Marco Del Monte
Nella Torà troviamo due Parashot che condividono la stessa radice del loro nome: Beshalach e Shelach. La Radice שלח significa mandare, inviare, ed indica un movimento, un passaggio, da uno stato all’altro. Questo ci permette di vedere un filo conduttore tra l’apertura del Mar Rosso e l’episodio degli esploratori rivelando un profondo insegnamento sulla fede e sulla percezione della realtà. In Beshalach, Israele si trova davanti al Mar Rosso e ha paura; In Shelach gli esploratori vedono la Terra Promessa e si spaventano. Due situazioni di crisi con reazioni simili ma con due risposte differenti: Nel caso del Mar Rosso la paura viene superata dall’azione come è detto: “Parla al popolo e che avanzino!”; nel caso degli esploratori la paura prevale sull’azione: “quella notte il popolo pianse”. Nel primo caso ci troviamo nel mese di Nissan, nella festa di Pesach, e il passaggio del mare darà voce ad un canto, alla “cantica del mare”; nel secondo caso ci troviamo, secondo il Talmud (Sotà 35a, Taanit 29a), nella ricorrenza del 9 di Av dove leggiamo il Libro delle Lamentazioni oltre ad un famoso salmo in cui recitiamo la frase: “Come potevamo noi cantare” (Sal. 137,4). Nel caso in cui l’azione domina sulla paura, si canta, nel caso opposto, è proibito cantare.
I chachamim ci danno un grande insegnamento psicologico, cioè quello della trasformazione del lamento in canto, dell’immobilizzazione che diventa azione dinamica, come è detto nel Talmud (Ta’anit 29a): “Nel futuro, Dio trasformerà il pianto del 9 di Av in gioia. Come scritto: Trasformerò il lutto in gioia e la tristezza in festa (Geremia 31:13).” Non a caso si usa la candela di Tisha Beav, quella con cui abbiamo letto la distruzione del Tempio, del Bet Hamikdash, per accendere le candele di Chanukkà, quelle dell’Inaugurazione del Tempio”. Oggi il primo dei mesi è Nissan, in futuro sarà Av, come dice la parola stessa, Av, padre, cioè il padre dei mesi. La condizione di immobilità, a volte, è data dal timore del cambiamento, chi si volta e guarda costantemente indietro rischia di diventare una statua di sale, anche quando l’Egitto è alle spalle l’ignoto dell’orizzonte può sembrare più spaventoso della certezza di una vita difficile ma abitudinaria, direi familiare. Come dicono i maestri: “E’ stato più facile togliere gli Ebrei dall’Egitto che l’Egitto dagli Ebrei”.

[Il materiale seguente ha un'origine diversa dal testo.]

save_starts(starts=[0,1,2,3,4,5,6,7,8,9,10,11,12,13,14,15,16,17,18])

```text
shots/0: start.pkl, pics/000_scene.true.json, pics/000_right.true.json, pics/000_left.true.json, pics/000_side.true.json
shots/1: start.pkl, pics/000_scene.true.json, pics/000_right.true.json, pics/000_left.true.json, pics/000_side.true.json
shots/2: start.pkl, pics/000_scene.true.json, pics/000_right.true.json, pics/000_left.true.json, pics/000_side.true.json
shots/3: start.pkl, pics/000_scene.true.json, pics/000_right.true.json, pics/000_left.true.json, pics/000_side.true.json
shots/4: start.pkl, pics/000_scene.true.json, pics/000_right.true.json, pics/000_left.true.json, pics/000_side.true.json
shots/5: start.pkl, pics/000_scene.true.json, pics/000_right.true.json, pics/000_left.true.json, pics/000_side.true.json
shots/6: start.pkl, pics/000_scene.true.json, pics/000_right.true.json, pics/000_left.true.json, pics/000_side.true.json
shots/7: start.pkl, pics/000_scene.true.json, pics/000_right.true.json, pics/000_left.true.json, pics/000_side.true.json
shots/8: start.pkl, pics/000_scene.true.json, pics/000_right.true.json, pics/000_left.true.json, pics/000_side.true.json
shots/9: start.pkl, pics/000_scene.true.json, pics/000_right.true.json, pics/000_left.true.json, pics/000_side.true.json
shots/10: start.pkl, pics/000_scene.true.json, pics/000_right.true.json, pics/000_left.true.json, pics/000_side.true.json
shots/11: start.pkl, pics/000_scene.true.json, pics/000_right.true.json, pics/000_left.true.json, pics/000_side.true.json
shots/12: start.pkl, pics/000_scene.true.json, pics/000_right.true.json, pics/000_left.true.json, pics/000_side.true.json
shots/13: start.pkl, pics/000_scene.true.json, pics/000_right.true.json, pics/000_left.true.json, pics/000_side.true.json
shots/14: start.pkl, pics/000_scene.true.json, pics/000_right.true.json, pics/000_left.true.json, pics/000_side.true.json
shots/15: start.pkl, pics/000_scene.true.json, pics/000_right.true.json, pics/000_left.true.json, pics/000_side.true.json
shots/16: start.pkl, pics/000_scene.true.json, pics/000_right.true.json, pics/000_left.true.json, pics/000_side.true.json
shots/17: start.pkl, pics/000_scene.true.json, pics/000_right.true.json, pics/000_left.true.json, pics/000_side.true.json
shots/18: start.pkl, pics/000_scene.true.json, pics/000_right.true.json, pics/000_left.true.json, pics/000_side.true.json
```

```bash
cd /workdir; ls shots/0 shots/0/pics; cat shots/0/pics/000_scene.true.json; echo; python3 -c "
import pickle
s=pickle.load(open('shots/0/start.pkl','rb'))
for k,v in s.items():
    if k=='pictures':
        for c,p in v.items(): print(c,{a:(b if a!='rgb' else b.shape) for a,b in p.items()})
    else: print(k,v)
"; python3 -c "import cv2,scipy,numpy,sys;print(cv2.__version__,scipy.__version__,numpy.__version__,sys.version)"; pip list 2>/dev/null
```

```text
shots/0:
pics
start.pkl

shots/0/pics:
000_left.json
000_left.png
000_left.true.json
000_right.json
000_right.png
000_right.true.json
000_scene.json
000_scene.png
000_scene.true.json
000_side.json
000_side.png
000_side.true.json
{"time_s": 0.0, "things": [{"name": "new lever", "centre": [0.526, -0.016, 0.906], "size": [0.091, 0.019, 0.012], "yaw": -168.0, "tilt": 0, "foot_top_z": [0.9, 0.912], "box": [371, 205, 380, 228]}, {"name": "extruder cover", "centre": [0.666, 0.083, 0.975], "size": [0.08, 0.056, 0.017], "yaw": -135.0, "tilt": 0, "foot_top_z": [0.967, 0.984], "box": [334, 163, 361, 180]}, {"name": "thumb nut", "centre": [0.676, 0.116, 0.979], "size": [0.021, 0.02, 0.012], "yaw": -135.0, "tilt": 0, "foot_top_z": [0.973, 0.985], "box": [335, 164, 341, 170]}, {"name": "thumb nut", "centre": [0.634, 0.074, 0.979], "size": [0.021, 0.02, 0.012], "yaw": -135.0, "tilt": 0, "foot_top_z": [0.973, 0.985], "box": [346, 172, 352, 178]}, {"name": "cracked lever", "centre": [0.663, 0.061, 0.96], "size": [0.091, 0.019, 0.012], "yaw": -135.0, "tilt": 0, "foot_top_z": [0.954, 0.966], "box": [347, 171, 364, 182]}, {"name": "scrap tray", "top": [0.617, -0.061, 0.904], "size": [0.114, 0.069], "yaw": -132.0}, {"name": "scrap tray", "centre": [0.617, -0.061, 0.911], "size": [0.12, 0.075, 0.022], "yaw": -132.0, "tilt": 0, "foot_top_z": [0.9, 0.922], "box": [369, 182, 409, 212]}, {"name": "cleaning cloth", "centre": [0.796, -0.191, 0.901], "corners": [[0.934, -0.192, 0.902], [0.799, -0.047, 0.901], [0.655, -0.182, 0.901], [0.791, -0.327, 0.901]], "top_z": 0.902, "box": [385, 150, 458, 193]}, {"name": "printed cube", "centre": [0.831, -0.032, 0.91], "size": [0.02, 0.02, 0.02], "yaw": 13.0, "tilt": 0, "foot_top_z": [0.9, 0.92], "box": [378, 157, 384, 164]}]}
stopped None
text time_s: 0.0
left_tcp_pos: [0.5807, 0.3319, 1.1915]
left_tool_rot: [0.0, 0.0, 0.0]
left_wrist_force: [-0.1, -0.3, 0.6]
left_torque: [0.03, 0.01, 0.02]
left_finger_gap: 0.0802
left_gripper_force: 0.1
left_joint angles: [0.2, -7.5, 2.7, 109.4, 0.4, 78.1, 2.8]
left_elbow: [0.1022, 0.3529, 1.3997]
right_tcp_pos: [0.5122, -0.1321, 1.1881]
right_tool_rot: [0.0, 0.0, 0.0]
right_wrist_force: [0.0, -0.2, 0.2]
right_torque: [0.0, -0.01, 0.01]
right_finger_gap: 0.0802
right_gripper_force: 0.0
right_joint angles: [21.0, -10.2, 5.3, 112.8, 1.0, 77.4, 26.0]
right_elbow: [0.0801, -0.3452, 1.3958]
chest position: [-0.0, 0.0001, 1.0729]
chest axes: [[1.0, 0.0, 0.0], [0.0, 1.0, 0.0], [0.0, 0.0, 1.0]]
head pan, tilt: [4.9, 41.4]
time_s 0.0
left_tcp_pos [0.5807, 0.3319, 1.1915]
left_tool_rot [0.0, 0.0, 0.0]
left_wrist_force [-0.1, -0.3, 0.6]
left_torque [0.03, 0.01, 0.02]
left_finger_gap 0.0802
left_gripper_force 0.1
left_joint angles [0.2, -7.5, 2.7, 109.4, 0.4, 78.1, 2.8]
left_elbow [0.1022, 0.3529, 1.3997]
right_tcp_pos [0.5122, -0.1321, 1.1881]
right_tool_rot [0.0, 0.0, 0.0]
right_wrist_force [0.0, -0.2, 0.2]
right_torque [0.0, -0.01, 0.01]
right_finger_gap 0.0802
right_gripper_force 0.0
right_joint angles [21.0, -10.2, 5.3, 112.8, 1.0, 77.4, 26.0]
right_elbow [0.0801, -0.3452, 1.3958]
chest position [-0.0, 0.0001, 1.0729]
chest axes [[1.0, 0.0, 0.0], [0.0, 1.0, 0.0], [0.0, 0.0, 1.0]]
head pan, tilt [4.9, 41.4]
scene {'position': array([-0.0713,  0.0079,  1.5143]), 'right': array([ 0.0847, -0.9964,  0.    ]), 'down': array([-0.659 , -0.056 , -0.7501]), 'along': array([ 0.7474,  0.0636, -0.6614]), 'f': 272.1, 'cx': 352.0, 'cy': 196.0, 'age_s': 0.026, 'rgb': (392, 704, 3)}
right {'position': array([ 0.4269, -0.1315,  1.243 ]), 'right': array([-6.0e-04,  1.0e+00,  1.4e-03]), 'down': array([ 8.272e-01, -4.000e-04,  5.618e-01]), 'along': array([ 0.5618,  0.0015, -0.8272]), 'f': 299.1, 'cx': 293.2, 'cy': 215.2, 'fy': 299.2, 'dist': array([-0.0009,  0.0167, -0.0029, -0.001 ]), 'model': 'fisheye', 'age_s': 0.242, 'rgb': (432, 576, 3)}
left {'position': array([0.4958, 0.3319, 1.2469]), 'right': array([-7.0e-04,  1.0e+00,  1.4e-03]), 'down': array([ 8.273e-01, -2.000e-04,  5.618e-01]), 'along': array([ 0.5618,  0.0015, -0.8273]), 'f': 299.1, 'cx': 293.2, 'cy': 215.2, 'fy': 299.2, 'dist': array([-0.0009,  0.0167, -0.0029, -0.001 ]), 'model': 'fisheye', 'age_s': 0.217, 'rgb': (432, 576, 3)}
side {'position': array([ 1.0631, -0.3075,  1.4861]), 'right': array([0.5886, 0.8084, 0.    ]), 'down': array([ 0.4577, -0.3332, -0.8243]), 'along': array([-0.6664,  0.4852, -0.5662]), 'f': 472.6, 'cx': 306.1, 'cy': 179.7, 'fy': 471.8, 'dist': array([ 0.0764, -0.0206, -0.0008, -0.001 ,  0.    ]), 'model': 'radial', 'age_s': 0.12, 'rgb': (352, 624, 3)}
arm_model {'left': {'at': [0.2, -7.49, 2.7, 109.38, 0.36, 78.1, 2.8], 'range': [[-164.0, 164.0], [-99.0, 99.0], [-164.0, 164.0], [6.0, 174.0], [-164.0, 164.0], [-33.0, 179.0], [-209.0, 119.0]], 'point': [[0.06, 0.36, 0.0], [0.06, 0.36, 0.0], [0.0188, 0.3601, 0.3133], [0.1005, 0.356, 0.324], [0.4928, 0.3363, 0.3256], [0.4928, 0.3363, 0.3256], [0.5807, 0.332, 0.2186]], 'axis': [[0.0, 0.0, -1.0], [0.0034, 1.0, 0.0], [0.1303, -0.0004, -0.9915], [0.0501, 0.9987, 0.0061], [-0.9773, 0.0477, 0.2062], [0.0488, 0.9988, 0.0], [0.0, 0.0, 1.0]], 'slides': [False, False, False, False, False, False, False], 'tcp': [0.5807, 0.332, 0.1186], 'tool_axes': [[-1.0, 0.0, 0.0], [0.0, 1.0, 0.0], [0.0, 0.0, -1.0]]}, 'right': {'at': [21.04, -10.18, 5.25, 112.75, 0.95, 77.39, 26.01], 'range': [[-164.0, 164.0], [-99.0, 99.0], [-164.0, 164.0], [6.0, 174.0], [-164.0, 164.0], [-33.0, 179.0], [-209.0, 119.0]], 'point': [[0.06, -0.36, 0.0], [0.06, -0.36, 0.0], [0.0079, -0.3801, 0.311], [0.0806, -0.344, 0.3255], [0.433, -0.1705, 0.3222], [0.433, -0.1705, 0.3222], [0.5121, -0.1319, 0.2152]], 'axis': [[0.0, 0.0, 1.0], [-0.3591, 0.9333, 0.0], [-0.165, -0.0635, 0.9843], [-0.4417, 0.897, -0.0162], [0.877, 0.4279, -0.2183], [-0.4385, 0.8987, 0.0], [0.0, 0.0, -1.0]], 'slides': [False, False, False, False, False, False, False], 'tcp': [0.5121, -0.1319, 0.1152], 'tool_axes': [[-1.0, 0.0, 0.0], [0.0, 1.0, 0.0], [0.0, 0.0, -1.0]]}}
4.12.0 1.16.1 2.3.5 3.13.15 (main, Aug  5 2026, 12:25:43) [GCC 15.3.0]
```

Ma la lettera con cui inizia la Torà, la Bet, ci indicam nella sua forma, di vedere avanti. Hashem parla chiaro a Moshè e gli dice: “Perché gridi a me, parla al popolo e che avanzino”; D.o dice a Moshè: “Vai Avanti!”, chi si lascia prendere dal dubbio (Safek 240) è già nelle mani di Amalek (240), di quella voce interiore che insinua incertezza, paura, mancanza di fiducia. È il pensiero che sussurra: “Sei sicuro? Ne vale la pena? E se sbagliassi?” Rav Dessler (Michtav MeEliahu vol 2) scrive: “La differenza tra fede (Emunà) e paura sta nella nostra capacità di vedere oltre l’illusione del momento”. Nella vita dobbiamo costantemente scegliere se avanzare nonostante l’incertezza o lasciarci bloccare dalla paura. Il messaggio è chiaro: Il mare si apre per chi ha il coraggio di attraversarlo!
“Cancella il ricordo di Amalek da sotto il cielo, non dimenticare!”